James Wood (Jan 14 2022 at 11:28):

Even restricting to HoTT, you'll have to worry about propositional resizing and (im)predicativity. The most basic answer (i.e, Book HoTT with none of the optional axioms) is that relations become large, and you have to keep track of their size (universe level). But I think it still basically works to have relations be binary maps into a universe of h-propositions.

James Wood (Jan 14 2022 at 11:39):

Peiyuan Zhu said:

What's the difference between "|-" versus "-|" and "|=" and "|->"in type theory? I head the third means forcing and the fourth means transportation, but not sure about the first two. Are they referring to adjointness?

$\vdash$ is part of the judgement syntax of type theory, roughly saying “in the given context, this judgement holds”. It gives a way to divide the context from the judgement in question. $\dashv$ is used in category theory as $F \dashv G$ to say that functors $F$ and $G$ are [[adjoint functor]] s. $\vDash$ has domain-specific meaning, usually in logic. Often it's a semantic counterpart to the syntactic $\vdash$ , in one way or another. $\mapsto$ is usually part of the judgemental syntax of a theory, stating that, when we are constructing something function-like, we want it to map the thing on the left to the thing on the right (judgementally). It might also have some other (propositional) meanings, but I think they usually have a “maps to” reading.
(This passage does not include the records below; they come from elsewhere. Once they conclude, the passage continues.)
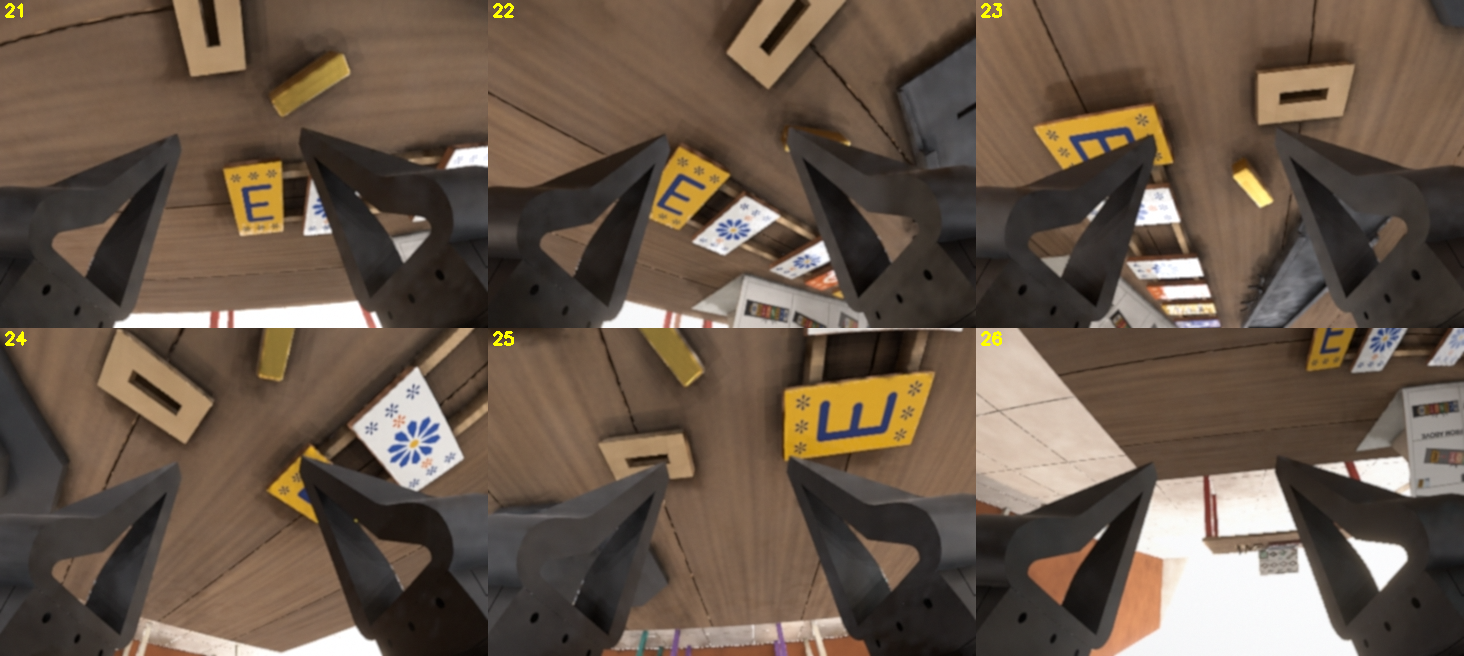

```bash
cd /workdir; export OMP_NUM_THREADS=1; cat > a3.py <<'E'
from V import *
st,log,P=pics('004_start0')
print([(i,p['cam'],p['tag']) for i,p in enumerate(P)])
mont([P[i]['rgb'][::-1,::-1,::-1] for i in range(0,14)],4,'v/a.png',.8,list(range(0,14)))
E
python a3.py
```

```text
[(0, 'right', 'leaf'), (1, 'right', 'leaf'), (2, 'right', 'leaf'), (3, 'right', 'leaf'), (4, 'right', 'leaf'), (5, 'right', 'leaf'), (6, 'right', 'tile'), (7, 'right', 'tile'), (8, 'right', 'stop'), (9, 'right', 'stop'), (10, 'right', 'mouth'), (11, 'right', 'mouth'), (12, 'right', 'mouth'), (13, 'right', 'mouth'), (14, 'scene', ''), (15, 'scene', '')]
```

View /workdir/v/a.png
Peiyuan Zhu (Feb 03 2022 at 21:13):

How can I understand this page about 'groupoid', 'base change', and 'modality'? image.png

Peiyuan Zhu (Feb 03 2022 at 21:21):

By 'climbing the hierarchy', does it mean the $k$ -groupoid/category hierarchy? image.png So it's suggesting this adjoint base-change morphism works analogously on groups as they are on propositions and sets. In this case are they now called "geometric morphisms"?

Peiyuan Zhu (Feb 03 2022 at 21:26):

If I have two posets with a common refinement, what will be the "base change morphism" in this case? So there will be a map between the posets modulo the individual parts of each of the two posets? Moving upwards the hierarchy, is there a simple example in group? Maybe two groups with a common subgroup?